達増委員 エネルギー戦略の見直しという観点から石油開発体制の改革を進めていくことこそ、石油公団をめぐる改革の本道ではないかという問題意識から質問を続けてきましたが、やはり、国の予算で、いただいている国民の税金でこの安定供給、エネルギーセキュリティーという問題に対処していく場合、まずは、備蓄でありますとかその他危機管理体制の整備、そして原子力の推進等脱石油に関する努力、そうしたところにお金を回すのが先決で、自主開発という、不確実性が高く、かつ本質的には民間が主導してやるべき分野については、かなり大胆な改革をそこに行うべきではないかと考えます。
 必要なのは、リスクマネー調達、日の丸開発会社のリスクマネー調達に今までのような石油公団と同じような安定した公的資金を供給する仕組みを温存することではなく、むしろ、例えばベンチャー支援制度のように、そういうリスクを伴う開発といったことに民間からのお金が集まりやすくするような税制の改正でありますとか、その他諸制度の改正でありますとか、そういう公的資金に頼らないリスクマネー調達が容易になるような改革を石油・ガス開発にも導入することが重要だと考えますが、この点、いかがでしょうか。
河野政府参考人 ベンチャー的な資金の調達、この点は昨日の参考人の質疑の中でも先生から御提起があり、石油開発企業の方からもお考えについて述べられたところがあったと記憶しておりますが、私どもが今後とも政府として支援をしていかなければいけない重要案件のようなことを念頭に置いて考えますと、やはり石油開発事業というのは非常にリスクが高い上に巨額の資金を必要とするということになります。
 また、欧米のメジャーの自己資金といいますか、エクソン・モービルの単年度の純利益二兆円というような規模の企業と、ある意味では競争しながらそういったプロジェクトを開発していくということを考えますと、いわゆる経済産業省が通常ベンチャー支援というふうなことで念頭に置いておりますようなやり方の支援的ファイナンスでこれは足りるのだろうかなというふうに、率直に、正直言って疑問に思うところであります。
 そういう意味では、国の責任において、出資とか債務保証などを通じまして、関係企業の開発努力を支援していくことが適当ではないかというふうに考えているところでございます。
 また、税については、活用の余地があるのではないかという御指摘、昨日の参考人の方の御意見にもありましたので、そういった点は今後の検討の課題かと思います。
達増委員 ITの発達によりまして、かなり高度な金融工学というような、そういう資金調達の新しいテクノロジーなども開発されております。

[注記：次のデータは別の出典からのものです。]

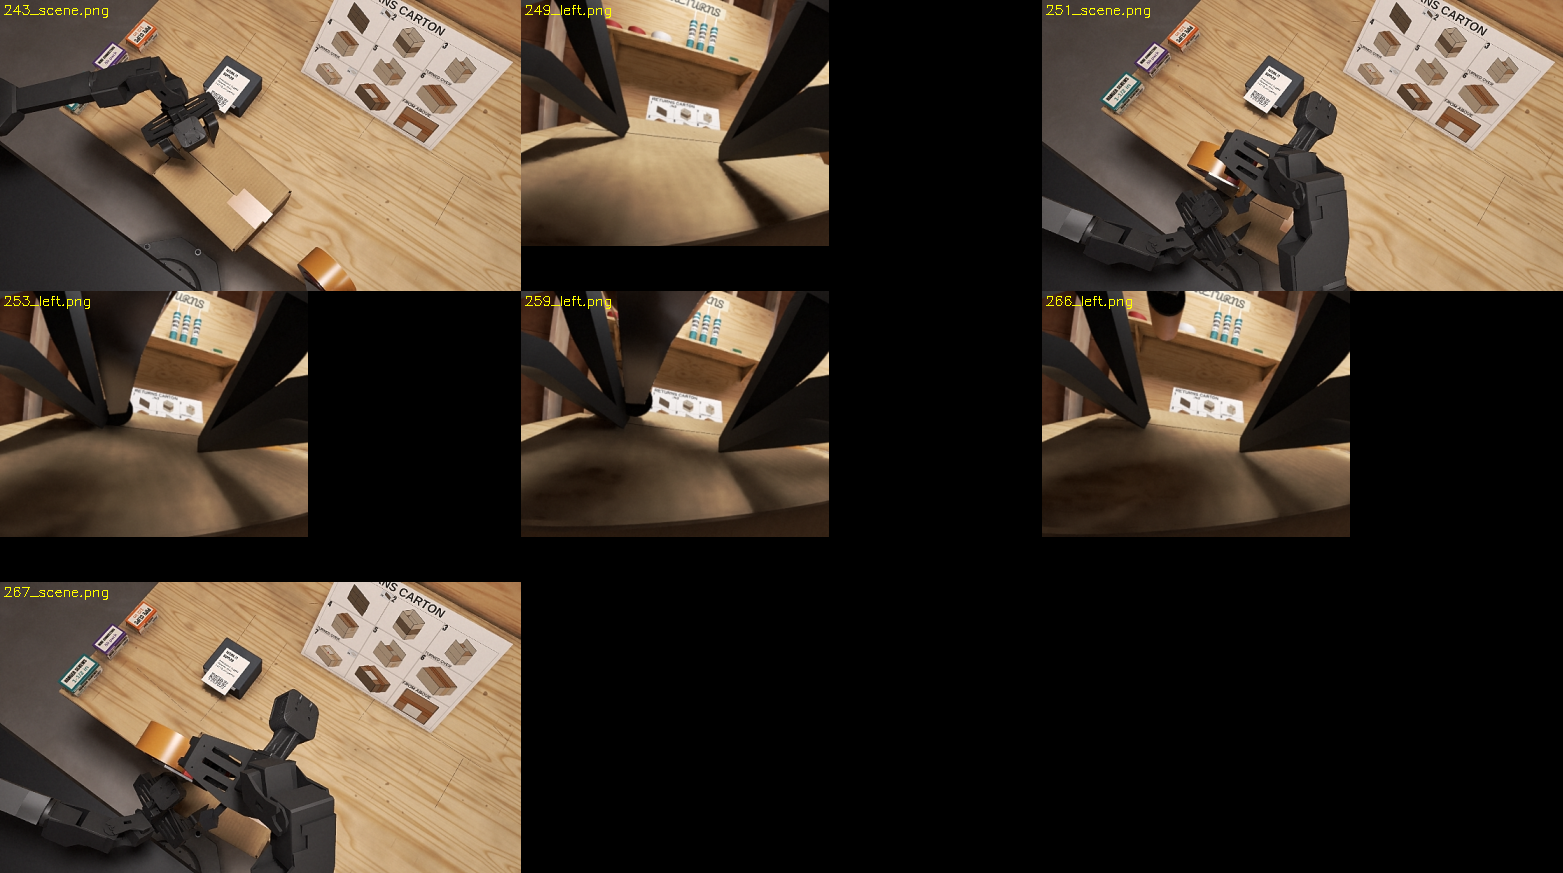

また、企業の積極的なディスクロージャー、自分の信用を高めることで資金調達を容易にする、石油公団、そしてまた法案にある新しい独立行政法人の機構も債券を募集するようなこともありますけれども、そうしたことをできるだけ自前で企業がやれるようにしていくべきだと思いますし、また、公的にサポートするとしても、例えば債務保証とか、そういう極力民間の自力がついていくような手法というものを考えていく工夫の余地はかなりあるんだと思います。
 さて、通告していた質問の、一つ戻る格好になりますが、備蓄、自主開発、また脱石油などなど、安定供給確保のための国としての政策にはいろいろあるわけでありますけれども、例えば、今回石油公団の仕事から備蓄というものは外して国直轄とする、また脱石油というのは、その基本は原子力の推進だと思います。
 これはかなり文部科学省ですとか、他省庁も関連している分野でありまして、そうした縦割り行政でありますとか、新しい機構のあり方などに絡んで、ますますこうした本来統合的に進めなければならない安定供給政策というものがばらばらに進む危険性というのがあると思うのですけれども、この点はいかがでしょうか。
古屋副大臣 お答えさせていただきます。
 我が国のエネルギーの基本政策の理念は三つございまして、安定供給、環境保全、そして効率化、このややもすると相矛盾するような方程式をうまく組み合わせて、我が国のエネルギー政策の基本的な考え方にしているわけであります。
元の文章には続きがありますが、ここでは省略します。